Pour toute réponse, il entendit la tonalité au bout de la ligne : la politesse aussi était une notion appartenant au passé. Il était peut-être temps d’appeler l’autre numéro. Celui qu’il avait obtenu alors qu’il enseignait la musique à des prisonniers. Il les aidait à « s’évader » grâce à Mahler. Après tout, c’était ce qu’il faisait aussi : s’évader par la musique de ce monde moderne qu’il vomissait.

29.

Impitoyable

Cette nuit-là, dans leur petit hôtel de montagne, Servaz rêva qu’il était dans le métro parisien et qu’il apercevait Gustav au milieu de la foule. Le cœur battant, il se levait et se faufilait en jouant des coudes dans l’allée centrale pour rejoindre le garçon, tandis que la rame entrait dans une station baptisée Saint-Martin. Il ne se souvenait d’aucune station portant ce nom. Saint-Michel, Saint-Sulpice, Saint-Ambroise, Saint-Germain-des-Prés, Saint-Philippe-du-Roule, d’accord… Mais pas de Saint-Martin. Sauf dans son rêve. Les passagers qu’il repoussait lui jetaient des regards hostiles, réprobateurs. Après maints efforts, il allait l’atteindre lorsque la rame s’immobilisa ; les portes s’ouvrirent et la foule descendit. Servaz se précipita sur le quai. Gustav se dirigeait déjà vers l’Escalator. Il continua de bousculer les gens, mais une masse toujours plus compacte le ralentissait, le repoussait même loin du garçon.

— GUSTAV ! hurla-t-il.

Le gamin se retourna. Le regarda. Il eut l’impression que son cœur allait exploser de joie. Mais voilà que la peur se lisait dans les yeux de l’enfant et qu’il se mettait à son tour à fendre la foule… pour le fuir ! Un gamin de cinq ans. Seul dans le métro. Servaz grimpait maintenant deux par deux les marches de l’Escalator, repoussant les corps qui lui faisaient obstacle avec l’énergie du désespoir. Il atteignit le carrefour de couloirs au sommet. S’immobilisa. Il n’y avait plus personne. Les couloirs s’étaient vidés d’un coup.

Il était seul.

Il regarda les interminables corridors autour de lui, mais il n’y avait pas âme qui vive à l’horizon. Le silence lui-même lui semblait avoir une fréquence particulière. Il fit volte-face. L’Escalator qu’il avait emprunté était pareillement vide — ses marches défilaient inutilement —, de même que le quai en bas. Il appela Gustav, mais seul l’écho lui répondit. Il était perdu. Seul. Il lui sembla soudain que ces couloirs étaient sans issue, sans espoir. Qu’il était enfermé ici, dans ces souterrains, pour l’éternité. Il voulut crier mais, au lieu de cela, il se réveilla. Kirsten dormait. Il entendait sa respiration.

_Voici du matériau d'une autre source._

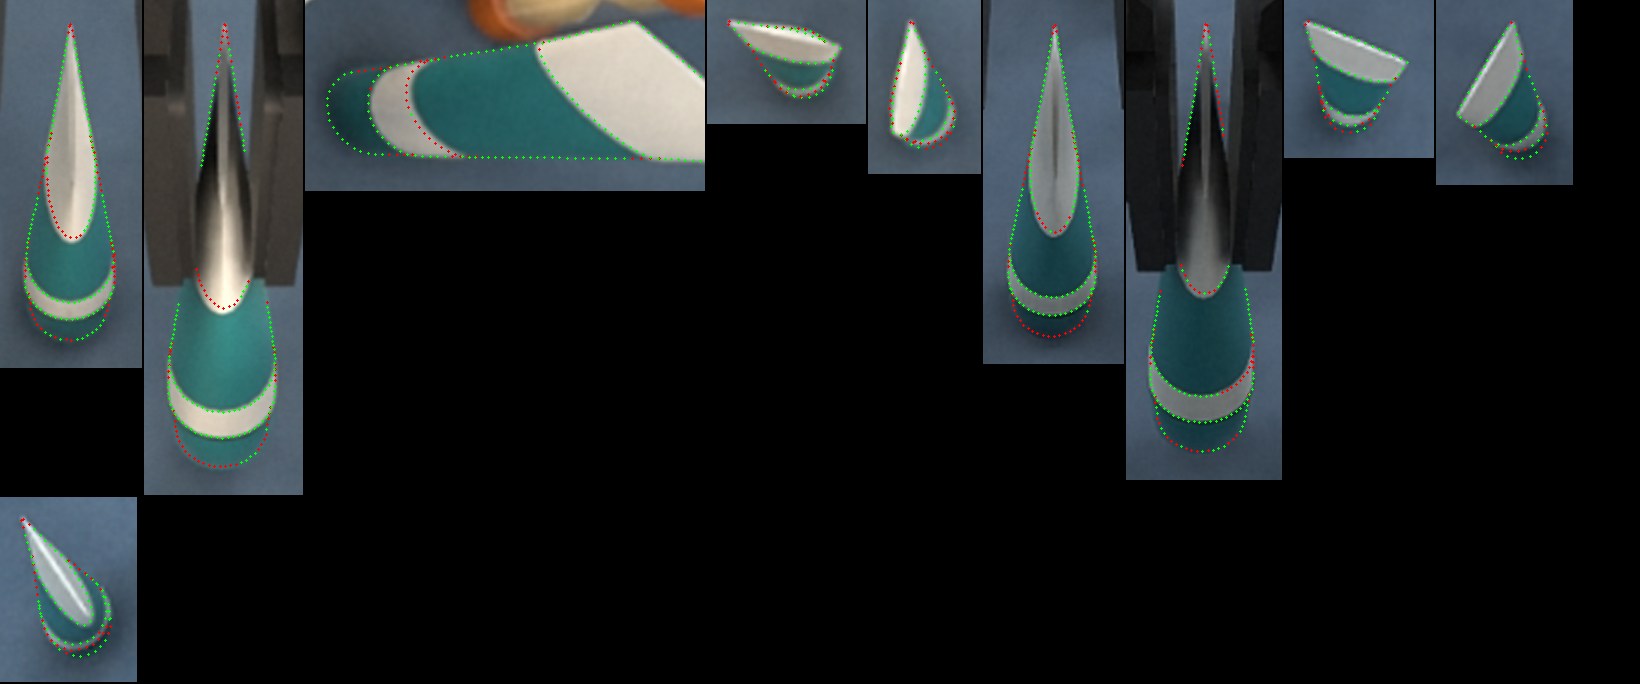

Ils n’avaient pas tiré les rideaux et une légère phosphorescence dessinait un rectangle de clarté au niveau de la fenêtre, dans la pénombre bleutée, irréelle, de la chambre. Il repoussa le drap et l’édredon de duvet, s’approcha de la croisée. Colla son visage à la vitre. Là-bas, toutes les lumières du chalet étaient éteintes et le bâtiment était plongé dans l’obscurité. Sa silhouette noire se découpait sur la nuit plus claire, elle avait quelque chose d’hostile et d’inquiétant. Tout autour, le paysage de neige lui fit penser aux douves d’un château fort, protégeant ses occupants de l’envahisseur.

Puis la buée sur la vitre troubla sa vision et il retourna au lit.